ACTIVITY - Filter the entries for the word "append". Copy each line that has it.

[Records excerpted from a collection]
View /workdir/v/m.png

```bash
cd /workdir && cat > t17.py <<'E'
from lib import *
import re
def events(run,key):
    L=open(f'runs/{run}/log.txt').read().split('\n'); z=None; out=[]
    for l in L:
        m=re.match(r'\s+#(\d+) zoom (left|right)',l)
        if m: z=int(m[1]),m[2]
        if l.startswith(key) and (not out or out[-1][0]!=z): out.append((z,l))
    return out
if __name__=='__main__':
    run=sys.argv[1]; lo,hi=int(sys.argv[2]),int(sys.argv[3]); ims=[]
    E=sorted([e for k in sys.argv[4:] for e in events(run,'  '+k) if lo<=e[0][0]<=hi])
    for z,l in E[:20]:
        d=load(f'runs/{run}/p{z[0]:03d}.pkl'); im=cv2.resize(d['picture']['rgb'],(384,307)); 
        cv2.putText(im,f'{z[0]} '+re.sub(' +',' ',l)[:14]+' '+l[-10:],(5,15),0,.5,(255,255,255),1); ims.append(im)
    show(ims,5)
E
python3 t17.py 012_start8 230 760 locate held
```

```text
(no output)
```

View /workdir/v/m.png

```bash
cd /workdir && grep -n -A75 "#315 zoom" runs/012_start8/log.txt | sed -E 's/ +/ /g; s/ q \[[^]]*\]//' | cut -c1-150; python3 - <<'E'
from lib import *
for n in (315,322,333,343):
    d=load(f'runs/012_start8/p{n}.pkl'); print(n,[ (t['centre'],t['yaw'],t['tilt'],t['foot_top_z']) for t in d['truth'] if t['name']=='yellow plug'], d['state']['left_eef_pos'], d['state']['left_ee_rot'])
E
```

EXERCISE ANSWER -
        if l.startswith(key) and (not out or out[-1][0]!=z): out.append((z,l))
        cv2.putText(im,f'{z[0]} '+re.sub(' +',' ',l)[:14]+' '+l[-10:],(5,15),0,.5,(255,255,255),1); ims.append(im)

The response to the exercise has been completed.